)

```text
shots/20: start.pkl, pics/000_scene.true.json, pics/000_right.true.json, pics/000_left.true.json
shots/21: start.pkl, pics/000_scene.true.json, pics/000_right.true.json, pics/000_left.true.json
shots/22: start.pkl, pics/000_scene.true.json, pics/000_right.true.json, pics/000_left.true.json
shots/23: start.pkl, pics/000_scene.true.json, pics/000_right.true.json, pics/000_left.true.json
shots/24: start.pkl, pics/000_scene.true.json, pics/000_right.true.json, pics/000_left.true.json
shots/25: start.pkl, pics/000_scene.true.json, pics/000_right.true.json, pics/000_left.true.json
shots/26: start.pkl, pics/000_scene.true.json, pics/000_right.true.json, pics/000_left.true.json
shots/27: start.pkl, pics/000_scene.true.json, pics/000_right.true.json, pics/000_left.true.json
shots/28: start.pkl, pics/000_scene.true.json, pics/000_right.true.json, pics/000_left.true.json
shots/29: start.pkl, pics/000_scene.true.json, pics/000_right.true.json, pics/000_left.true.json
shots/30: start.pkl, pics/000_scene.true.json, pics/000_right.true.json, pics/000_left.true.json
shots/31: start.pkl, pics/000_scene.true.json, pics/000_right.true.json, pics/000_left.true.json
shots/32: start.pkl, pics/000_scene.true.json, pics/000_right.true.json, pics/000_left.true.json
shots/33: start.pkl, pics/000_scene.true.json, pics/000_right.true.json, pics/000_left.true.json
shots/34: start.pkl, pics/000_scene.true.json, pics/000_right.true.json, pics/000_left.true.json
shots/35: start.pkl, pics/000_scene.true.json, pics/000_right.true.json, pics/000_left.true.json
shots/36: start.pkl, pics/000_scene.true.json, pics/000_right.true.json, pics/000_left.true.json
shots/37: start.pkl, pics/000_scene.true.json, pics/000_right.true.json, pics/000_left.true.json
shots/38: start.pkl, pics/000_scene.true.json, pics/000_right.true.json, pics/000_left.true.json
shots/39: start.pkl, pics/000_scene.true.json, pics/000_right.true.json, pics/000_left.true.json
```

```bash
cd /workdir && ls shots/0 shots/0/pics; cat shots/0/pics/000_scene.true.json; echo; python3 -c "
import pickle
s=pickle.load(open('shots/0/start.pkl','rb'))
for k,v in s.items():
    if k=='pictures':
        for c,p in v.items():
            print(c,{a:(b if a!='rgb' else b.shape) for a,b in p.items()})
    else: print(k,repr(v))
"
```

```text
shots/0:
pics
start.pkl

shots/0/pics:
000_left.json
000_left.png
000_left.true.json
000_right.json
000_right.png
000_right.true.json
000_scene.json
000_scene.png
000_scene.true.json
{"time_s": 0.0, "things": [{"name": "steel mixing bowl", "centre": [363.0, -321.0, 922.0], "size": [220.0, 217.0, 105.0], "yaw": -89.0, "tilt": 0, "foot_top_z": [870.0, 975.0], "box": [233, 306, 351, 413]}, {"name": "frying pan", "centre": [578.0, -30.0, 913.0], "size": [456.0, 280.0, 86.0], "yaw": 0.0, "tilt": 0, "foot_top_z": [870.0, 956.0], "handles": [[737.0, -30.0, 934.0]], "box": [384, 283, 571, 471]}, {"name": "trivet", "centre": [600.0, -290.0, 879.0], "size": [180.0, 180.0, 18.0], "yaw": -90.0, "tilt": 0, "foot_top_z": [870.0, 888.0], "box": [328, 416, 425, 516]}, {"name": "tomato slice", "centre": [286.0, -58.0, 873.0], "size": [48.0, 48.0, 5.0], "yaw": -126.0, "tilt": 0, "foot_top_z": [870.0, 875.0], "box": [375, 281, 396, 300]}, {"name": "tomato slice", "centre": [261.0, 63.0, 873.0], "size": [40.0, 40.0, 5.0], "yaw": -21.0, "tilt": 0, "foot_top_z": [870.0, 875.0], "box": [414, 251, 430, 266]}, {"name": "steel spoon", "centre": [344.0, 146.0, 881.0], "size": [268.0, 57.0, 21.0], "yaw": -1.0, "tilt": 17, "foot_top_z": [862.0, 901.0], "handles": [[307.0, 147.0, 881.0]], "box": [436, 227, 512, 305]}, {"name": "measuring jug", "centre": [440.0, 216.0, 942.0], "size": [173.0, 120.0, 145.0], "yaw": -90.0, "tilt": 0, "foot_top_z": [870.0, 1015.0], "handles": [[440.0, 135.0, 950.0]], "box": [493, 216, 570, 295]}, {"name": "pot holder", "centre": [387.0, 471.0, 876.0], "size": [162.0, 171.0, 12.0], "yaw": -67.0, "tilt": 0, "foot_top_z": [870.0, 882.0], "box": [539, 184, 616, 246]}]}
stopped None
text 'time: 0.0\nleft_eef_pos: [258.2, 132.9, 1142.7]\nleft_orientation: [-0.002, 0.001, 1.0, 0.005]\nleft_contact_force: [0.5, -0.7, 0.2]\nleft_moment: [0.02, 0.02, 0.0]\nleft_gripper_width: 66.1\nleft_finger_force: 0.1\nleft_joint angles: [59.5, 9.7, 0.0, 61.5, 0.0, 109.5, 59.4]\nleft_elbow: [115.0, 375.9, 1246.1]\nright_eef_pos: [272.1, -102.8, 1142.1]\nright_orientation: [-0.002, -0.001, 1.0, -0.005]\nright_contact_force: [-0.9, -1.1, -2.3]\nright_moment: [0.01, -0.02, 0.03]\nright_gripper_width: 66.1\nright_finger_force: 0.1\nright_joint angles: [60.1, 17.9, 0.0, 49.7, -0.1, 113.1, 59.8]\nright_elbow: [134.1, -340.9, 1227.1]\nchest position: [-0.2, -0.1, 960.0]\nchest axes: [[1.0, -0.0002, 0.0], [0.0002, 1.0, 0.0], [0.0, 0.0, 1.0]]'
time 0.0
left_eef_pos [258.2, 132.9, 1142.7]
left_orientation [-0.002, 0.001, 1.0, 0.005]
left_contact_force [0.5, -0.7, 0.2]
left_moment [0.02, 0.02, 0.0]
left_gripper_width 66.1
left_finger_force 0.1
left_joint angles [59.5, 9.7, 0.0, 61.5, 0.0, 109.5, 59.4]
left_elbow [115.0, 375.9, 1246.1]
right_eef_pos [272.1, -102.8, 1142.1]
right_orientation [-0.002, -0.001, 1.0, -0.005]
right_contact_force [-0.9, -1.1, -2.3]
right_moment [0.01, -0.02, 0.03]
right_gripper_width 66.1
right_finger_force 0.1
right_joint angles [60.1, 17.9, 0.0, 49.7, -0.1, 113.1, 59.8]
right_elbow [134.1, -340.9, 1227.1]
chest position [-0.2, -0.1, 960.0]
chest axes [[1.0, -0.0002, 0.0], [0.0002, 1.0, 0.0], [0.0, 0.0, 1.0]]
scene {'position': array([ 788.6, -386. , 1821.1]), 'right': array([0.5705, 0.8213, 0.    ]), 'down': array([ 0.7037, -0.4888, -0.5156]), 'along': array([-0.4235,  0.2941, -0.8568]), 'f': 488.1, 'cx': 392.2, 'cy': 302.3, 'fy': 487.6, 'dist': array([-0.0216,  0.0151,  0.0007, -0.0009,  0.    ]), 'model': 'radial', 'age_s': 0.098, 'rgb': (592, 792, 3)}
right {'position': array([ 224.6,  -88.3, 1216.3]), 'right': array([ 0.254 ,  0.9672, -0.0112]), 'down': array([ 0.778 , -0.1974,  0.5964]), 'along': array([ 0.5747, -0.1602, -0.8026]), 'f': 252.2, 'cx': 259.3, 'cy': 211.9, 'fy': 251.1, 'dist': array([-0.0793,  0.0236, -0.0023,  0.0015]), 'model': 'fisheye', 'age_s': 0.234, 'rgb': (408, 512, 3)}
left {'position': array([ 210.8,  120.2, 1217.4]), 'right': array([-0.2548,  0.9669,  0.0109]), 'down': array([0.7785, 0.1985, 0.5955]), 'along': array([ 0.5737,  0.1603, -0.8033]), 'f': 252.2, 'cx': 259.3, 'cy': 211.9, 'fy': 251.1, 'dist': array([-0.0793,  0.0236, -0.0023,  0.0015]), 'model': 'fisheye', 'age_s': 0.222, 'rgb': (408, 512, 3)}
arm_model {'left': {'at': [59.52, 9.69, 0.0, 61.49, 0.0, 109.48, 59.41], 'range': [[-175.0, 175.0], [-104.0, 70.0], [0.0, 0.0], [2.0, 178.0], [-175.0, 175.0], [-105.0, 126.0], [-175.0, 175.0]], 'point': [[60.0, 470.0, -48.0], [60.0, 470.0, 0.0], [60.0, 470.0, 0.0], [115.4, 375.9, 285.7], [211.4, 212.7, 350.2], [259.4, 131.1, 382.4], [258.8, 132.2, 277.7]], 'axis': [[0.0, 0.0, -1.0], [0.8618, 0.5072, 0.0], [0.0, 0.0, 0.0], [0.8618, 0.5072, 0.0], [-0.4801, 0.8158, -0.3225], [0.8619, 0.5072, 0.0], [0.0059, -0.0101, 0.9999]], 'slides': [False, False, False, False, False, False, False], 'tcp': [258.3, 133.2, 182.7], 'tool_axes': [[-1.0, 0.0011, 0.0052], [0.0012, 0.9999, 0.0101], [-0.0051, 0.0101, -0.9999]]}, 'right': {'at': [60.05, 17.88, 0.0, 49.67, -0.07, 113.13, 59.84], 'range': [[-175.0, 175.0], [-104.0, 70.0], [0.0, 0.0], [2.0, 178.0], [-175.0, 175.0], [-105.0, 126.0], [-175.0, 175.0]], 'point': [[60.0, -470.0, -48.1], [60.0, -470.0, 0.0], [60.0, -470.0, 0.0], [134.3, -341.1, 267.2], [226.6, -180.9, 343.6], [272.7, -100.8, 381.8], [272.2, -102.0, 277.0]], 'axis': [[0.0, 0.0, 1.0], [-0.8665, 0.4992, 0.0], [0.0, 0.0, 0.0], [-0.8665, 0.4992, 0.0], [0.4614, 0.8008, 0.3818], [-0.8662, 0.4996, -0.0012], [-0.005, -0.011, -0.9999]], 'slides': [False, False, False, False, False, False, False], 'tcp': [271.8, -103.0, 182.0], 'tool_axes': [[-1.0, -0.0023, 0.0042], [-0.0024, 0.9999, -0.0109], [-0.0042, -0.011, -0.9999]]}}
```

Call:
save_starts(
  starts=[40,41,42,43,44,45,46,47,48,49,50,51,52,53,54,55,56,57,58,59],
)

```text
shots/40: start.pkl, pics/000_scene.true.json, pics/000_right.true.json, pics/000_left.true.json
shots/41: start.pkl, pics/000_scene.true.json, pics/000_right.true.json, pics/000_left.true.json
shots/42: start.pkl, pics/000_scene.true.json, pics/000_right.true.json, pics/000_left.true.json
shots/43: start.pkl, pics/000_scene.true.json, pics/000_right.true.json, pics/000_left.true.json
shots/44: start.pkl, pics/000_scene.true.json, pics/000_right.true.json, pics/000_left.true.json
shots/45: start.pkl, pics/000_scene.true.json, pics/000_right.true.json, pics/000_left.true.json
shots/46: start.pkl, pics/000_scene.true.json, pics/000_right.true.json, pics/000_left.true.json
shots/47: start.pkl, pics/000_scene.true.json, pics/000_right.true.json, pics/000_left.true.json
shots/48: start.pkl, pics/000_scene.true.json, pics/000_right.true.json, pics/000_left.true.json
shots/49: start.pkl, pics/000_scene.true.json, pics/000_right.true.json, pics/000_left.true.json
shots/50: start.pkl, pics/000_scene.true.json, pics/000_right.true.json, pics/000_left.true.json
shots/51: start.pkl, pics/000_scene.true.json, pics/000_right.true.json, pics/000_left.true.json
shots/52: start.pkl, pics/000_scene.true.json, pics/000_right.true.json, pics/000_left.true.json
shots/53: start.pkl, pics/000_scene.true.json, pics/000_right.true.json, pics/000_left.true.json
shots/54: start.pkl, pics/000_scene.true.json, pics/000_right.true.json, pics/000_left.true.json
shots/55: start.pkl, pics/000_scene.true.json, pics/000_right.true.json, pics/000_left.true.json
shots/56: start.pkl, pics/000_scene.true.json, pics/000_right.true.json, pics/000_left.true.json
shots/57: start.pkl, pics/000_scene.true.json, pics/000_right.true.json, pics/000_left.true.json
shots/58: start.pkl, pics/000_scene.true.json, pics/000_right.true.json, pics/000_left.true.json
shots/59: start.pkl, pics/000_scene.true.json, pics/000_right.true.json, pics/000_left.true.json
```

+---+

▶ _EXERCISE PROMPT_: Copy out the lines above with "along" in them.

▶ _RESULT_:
scene {'position': array([ 788.6, -386. , 1821.1]), 'right': array([0.5705, 0.8213, 0.    ]), 'down': array([ 0.7037, -0.4888, -0.5156]), 'along': array([-0.4235,  0.2941, -0.8568]), 'f': 488.1, 'cx': 392.2, 'cy': 302.3, 'fy': 487.6, 'dist': array([-0.0216,  0.0151,  0.0007, -0.0009,  0.    ]), 'model': 'radial', 'age_s': 0.098, 'rgb': (592, 792, 3)}
right {'position': array([ 224.6,  -88.3, 1216.3]), 'right': array([ 0.254 ,  0.9672, -0.0112]), 'down': array([ 0.778 , -0.1974,  0.5964]), 'along': array([ 0.5747, -0.1602, -0.8026]), 'f': 252.2, 'cx': 259.3, 'cy': 211.9, 'fy': 251.1, 'dist': array([-0.0793,  0.0236, -0.0023,  0.0015]), 'model': 'fisheye', 'age_s': 0.234, 'rgb': (408, 512, 3)}
left {'position': array([ 210.8,  120.2, 1217.4]), 'right': array([-0.2548,  0.9669,  0.0109]), 'down': array([0.7785, 0.1985, 0.5955]), 'along': array([ 0.5737,  0.1603, -0.8033]), 'f': 252.2, 'cx': 259.3, 'cy': 211.9, 'fy': 251.1, 'dist': array([-0.0793,  0.0236, -0.0023,  0.0015]), 'model': 'fisheye', 'age_s': 0.222, 'rgb': (408, 512, 3)}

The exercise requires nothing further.